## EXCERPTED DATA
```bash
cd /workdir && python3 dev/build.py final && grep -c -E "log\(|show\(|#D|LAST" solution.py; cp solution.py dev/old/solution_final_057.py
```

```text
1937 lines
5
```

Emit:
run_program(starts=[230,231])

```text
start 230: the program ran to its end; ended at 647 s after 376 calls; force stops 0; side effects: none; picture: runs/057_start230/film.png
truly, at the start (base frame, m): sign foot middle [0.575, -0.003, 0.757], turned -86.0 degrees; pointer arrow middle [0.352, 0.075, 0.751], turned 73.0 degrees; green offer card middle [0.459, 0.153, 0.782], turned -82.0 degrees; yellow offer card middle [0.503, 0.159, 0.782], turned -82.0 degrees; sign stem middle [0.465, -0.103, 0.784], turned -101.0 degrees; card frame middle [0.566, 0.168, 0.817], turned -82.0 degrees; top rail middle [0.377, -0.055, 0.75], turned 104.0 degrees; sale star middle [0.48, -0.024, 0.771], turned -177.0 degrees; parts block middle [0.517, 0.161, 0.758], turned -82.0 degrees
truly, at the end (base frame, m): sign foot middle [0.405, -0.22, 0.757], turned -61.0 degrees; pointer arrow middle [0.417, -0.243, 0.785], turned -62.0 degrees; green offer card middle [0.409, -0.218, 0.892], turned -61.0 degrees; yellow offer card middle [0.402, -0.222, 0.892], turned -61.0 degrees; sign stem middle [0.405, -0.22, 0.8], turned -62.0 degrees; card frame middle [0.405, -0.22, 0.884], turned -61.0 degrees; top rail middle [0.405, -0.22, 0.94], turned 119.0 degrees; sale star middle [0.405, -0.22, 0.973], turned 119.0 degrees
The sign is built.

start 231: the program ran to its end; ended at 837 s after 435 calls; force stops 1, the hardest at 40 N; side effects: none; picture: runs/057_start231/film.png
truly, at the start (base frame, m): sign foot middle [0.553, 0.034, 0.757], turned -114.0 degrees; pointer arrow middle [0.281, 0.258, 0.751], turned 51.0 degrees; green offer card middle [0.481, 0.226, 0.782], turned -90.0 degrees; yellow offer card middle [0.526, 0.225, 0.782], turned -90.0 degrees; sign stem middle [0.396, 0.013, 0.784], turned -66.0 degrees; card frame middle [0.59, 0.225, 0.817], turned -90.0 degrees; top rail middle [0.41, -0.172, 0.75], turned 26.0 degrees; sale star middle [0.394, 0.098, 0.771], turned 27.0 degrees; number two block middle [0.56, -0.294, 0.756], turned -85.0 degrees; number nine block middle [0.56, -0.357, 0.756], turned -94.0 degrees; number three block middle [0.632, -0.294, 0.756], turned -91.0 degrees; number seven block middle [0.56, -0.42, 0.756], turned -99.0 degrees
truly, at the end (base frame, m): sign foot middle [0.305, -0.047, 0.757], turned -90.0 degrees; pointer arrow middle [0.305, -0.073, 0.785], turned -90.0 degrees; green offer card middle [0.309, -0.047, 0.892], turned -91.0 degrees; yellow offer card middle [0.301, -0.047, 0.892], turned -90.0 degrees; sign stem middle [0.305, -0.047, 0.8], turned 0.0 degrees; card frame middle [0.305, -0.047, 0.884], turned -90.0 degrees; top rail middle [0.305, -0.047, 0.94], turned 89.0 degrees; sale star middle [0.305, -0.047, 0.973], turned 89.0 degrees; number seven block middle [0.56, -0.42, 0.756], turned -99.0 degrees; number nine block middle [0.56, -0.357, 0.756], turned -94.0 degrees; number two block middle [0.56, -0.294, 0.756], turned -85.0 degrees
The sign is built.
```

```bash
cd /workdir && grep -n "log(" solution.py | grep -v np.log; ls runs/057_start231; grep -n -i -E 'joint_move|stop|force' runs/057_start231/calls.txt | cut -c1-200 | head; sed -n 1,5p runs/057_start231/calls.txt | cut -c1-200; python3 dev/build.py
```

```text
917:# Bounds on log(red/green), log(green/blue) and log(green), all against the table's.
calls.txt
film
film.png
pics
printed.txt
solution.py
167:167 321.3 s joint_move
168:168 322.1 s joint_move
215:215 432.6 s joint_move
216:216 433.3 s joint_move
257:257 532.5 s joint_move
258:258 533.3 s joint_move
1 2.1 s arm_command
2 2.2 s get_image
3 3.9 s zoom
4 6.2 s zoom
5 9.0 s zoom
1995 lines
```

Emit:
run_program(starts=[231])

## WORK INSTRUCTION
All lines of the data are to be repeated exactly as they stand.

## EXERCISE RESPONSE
```bash
cd /workdir && python3 dev/build.py final && grep -c -E "log\(|show\(|#D|LAST" solution.py; cp solution.py dev/old/solution_final_057.py
```

```text
1937 lines
5
```

Emit:
run_program(starts=[230,231])

```text
start 230: the program ran to its end; ended at 647 s after 376 calls; force stops 0; side effects: none; picture: runs/057_start230/film.png
truly, at the start (base frame, m): sign foot middle [0.575, -0.003, 0.757], turned -86.0 degrees; pointer arrow middle [0.352, 0.075, 0.751], turned 73.0 degrees; green offer card middle [0.459, 0.153, 0.782], turned -82.0 degrees; yellow offer card middle [0.503, 0.159, 0.782], turned -82.0 degrees; sign stem middle [0.465, -0.103, 0.784], turned -101.0 degrees; card frame middle [0.566, 0.168, 0.817], turned -82.0 degrees; top rail middle [0.377, -0.055, 0.75], turned 104.0 degrees; sale star middle [0.48, -0.024, 0.771], turned -177.0 degrees; parts block middle [0.517, 0.161, 0.758], turned -82.0 degrees
truly, at the end (base frame, m): sign foot middle [0.405, -0.22, 0.757], turned -61.0 degrees; pointer arrow middle [0.417, -0.243, 0.785], turned -62.0 degrees; green offer card middle [0.409, -0.218, 0.892], turned -61.0 degrees; yellow offer card middle [0.402, -0.222, 0.892], turned -61.0 degrees; sign stem middle [0.405, -0.22, 0.8], turned -62.0 degrees; card frame middle [0.405, -0.22, 0.884], turned -61.0 degrees; top rail middle [0.405, -0.22, 0.94], turned 119.0 degrees; sale star middle [0.405, -0.22, 0.973], turned 119.0 degrees
The sign is built.

start 231: the program ran to its end; ended at 837 s after 435 calls; force stops 1, the hardest at 40 N; side effects: none; picture: runs/057_start231/film.png
truly, at the start (base frame, m): sign foot middle [0.553, 0.034, 0.757], turned -114.0 degrees; pointer arrow middle [0.281, 0.258, 0.751], turned 51.0 degrees; green offer card middle [0.481, 0.226, 0.782], turned -90.0 degrees; yellow offer card middle [0.526, 0.225, 0.782], turned -90.0 degrees; sign stem middle [0.396, 0.013, 0.784], turned -66.0 degrees; card frame middle [0.59, 0.225, 0.817], turned -90.0 degrees; top rail middle [0.41, -0.172, 0.75], turned 26.0 degrees; sale star middle [0.394, 0.098, 0.771], turned 27.0 degrees; number two block middle [0.56, -0.294, 0.756], turned -85.0 degrees; number nine block middle [0.56, -0.357, 0.756], turned -94.0 degrees; number three block middle [0.632, -0.294, 0.756], turned -91.0 degrees; number seven block middle [0.56, -0.42, 0.756], turned -99.0 degrees
truly, at the end (base frame, m): sign foot middle [0.305, -0.047, 0.757], turned -90.0 degrees; pointer arrow middle [0.305, -0.073, 0.785], turned -90.0 degrees; green offer card middle [0.309, -0.047, 0.892], turned -91.0 degrees; yellow offer card middle [0.301, -0.047, 0.892], turned -90.0 degrees; sign stem middle [0.305, -0.047, 0.8], turned 0.0 degrees; card frame middle [0.305, -0.047, 0.884], turned -90.0 degrees; top rail middle [0.305, -0.047, 0.94], turned 89.0 degrees; sale star middle [0.305, -0.047, 0.973], turned 89.0 degrees; number seven block middle [0.56, -0.42, 0.756], turned -99.0 degrees; number nine block middle [0.56, -0.357, 0.756], turned -94.0 degrees; number two block middle [0.56, -0.294, 0.756], turned -85.0 degrees
The sign is built.
```

```bash
cd /workdir && grep -n "log(" solution.py | grep -v np.log; ls runs/057_start231; grep -n -i -E 'joint_move|stop|force' runs/057_start231/calls.txt | cut -c1-200 | head; sed -n 1,5p runs/057_start231/calls.txt | cut -c1-200; python3 dev/build.py
```

```text
917:# Bounds on log(red/green), log(green/blue) and log(green), all against the table's.
calls.txt
film
film.png
pics
printed.txt
solution.py
167:167 321.3 s joint_move
168:168 322.1 s joint_move
215:215 432.6 s joint_move
216:216 433.3 s joint_move
257:257 532.5 s joint_move
258:258 533.3 s joint_move
1 2.1 s arm_command
2 2.2 s get_image
3 3.9 s zoom
4 6.2 s zoom
5 9.0 s zoom
1995 lines
```

Emit:
run_program(starts=[231])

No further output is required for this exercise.